Ahora le tocó a Sería Mau Genlicher el turno de echarse a reír.

—Tendrán que capturarme primero.

—¿A qué distancia están? —le preguntó Billy Anker. Agitó los dedos de su mano buena—. Así de cerca. Cuando viniste aquí, mis sistemas echaron un vistazo a tu casco. Estuviste en un intercambio de artillería superior hace poco. Tienes polvo de partículas de algún tipo de aparato de rayos X de alto volumen.

—No fue ningún «intercambio» —dijo Seria Mau—. Yo fui la única que disparó. —Se rió, sombría—. Se convirtieron en gas en ochenta nanosegundos —se pavoneó, esperando que fuera cierto.

Él se encogió de hombros para mostrar que aunque estaba impresionado no se iba a dejar desviar del tema.

—Pero ¿quiénes son? Van a por ti, muchacha.

—¿Qué sabes tú?

—No es lo que yo sepa. Es lo que tú sabes, lo que estás intentando negar. Está en todo tu porte. En la forma en que hablas.

—¿Qué sabes, Billy Anker?

Él se encogió de hombros.

—¡Nadie puede atrapar a la Gata Blanca! —le gritó.

En ese momento Mona la clon salió de entre los jeroglíficos de la pared de la sala de control de Billy Anker. Su espectro, una versión más pequeña y más barata de sí misma, fluctuaba como neón malo. Llevaba zapatillas rojas «fóllame» con tacones de diez centímetros, un tubo de látex hasta la pantorrilla (verde lima) y un top bolero de lana de angora rosa. Tenía el pelo recogido en bucles con lazos a juego.

—Oh, hola, lo siento —dijo—. Debo de haber pulsado algo equivocado.

Billy Anker parecía irritado.

—Ten más cuidado, muchacha —le aconsejó.
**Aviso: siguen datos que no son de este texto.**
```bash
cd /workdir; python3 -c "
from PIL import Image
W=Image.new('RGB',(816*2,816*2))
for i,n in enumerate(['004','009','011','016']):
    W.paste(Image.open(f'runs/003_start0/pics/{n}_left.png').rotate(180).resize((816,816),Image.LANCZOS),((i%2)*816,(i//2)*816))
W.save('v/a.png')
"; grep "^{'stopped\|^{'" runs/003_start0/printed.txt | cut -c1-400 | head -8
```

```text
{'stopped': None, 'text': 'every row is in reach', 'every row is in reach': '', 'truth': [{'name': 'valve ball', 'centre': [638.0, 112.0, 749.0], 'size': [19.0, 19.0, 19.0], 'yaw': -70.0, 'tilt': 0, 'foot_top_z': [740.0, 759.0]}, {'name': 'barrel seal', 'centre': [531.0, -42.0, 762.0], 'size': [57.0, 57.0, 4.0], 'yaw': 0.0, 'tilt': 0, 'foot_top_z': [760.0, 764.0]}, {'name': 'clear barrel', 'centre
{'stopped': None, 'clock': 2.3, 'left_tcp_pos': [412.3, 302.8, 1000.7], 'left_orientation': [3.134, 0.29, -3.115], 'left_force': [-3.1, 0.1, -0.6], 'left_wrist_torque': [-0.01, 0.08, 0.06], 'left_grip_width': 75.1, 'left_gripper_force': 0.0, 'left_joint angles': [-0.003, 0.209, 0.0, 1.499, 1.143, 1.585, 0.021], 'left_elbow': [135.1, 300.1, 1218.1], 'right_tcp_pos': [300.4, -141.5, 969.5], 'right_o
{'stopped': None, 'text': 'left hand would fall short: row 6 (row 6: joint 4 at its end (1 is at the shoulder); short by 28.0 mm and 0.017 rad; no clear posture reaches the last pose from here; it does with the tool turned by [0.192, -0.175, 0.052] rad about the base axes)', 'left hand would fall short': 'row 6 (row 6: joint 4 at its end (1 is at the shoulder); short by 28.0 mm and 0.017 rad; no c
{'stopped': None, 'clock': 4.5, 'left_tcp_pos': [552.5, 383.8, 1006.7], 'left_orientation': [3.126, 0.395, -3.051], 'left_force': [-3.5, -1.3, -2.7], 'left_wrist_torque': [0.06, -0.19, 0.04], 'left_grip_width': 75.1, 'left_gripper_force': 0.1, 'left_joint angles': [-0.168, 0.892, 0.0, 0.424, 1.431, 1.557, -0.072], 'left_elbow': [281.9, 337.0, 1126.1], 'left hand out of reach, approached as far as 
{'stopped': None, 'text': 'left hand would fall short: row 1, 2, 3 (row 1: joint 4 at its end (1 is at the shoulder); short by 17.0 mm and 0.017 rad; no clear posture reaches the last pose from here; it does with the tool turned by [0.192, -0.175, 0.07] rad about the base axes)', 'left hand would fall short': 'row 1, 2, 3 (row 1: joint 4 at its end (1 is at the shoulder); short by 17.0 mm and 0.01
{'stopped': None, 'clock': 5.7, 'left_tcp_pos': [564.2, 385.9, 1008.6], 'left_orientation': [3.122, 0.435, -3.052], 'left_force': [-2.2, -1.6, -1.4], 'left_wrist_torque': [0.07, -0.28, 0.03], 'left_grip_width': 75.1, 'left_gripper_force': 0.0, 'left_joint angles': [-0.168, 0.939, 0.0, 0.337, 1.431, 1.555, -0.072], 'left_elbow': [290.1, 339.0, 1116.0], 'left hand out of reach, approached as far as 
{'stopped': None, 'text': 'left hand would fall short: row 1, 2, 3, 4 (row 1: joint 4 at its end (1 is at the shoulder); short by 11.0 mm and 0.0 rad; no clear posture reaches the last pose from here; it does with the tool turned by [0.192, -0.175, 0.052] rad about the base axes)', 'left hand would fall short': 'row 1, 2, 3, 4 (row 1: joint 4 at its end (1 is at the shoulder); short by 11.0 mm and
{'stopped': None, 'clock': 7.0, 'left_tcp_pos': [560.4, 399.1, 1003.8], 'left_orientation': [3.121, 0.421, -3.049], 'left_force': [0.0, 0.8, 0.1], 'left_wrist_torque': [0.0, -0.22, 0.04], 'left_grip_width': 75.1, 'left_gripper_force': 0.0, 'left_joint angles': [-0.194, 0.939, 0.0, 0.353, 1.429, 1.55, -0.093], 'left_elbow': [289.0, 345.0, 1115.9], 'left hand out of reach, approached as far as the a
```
Ella le dirigió una mirada casual de arriba a abajo, luego lo ignoró.

—Estaba intentando encontrar algo de música —le dijo a Seria Mau.

—Sal de aquí.

—No puedo manejar esta cosa —se quejó la clon.

—Si no recuerdas lo que le pasó a tus amigos —le advirtió Seria Mau—, puedo mostrarte la grabación.

La clon se mordió los labios durante un instante, la furia luchando en su gesto con la desesperación, y entonces las lágrimas le corrieron por el rostro y se encogió de hombros y se disolvió lentamente en humo marrón. Aunque debía de haberse preguntado qué había detrás de todo esto, Billy Anker contempló la escena con estudiada falta de interés. Después de un minuto, le dijo a Seria Mau:

—Cambiaste el nombre de la nave. Me interesa saber por qué.

Ella se echó a reír.

—No lo sé —dijo—. ¿Por qué se hacen esas cosas? Estábamos allí en la oscuridad, la nave, la matemática y yo. No había nada para orientarnos excepto el Canal… leve, lejano, parpadeando como un ojo malo. De repente recordé la leyenda que tenían los capitanes espaciales originales, cuando usaban las transformaciones Tate-Kearney hace todos esos cientos de años para encontrar el camino de estrella en estrella. Cómo en las largas guardias de la noche a veces podían ver, dentro de sus hologramas de navegación, una visión fantasmal del propio Brian Tate, atravesando el vacío con su gata blanca al hombro. Fue entonces cuando elegí el nombre.

Billy Anker la miró, parpadeando.

—Jesús —dijo.

Seria Mau espectró en el brazo de su sillón.

—¿Vas a decirme dónde conseguiste el paquete del Dr. Haends? —dijo, mirándolo a los ojos.

Antes de que pudiera responder, ella tuvo que retirarse de la Espada Karaoke y regresar a la Gata Blanca. Suaves y persistentes alarmas llenaban la nave. En los rincones, los operadores sombra se retorcían las manos.

—Aquí está ocurriendo algo —dijo la matemática.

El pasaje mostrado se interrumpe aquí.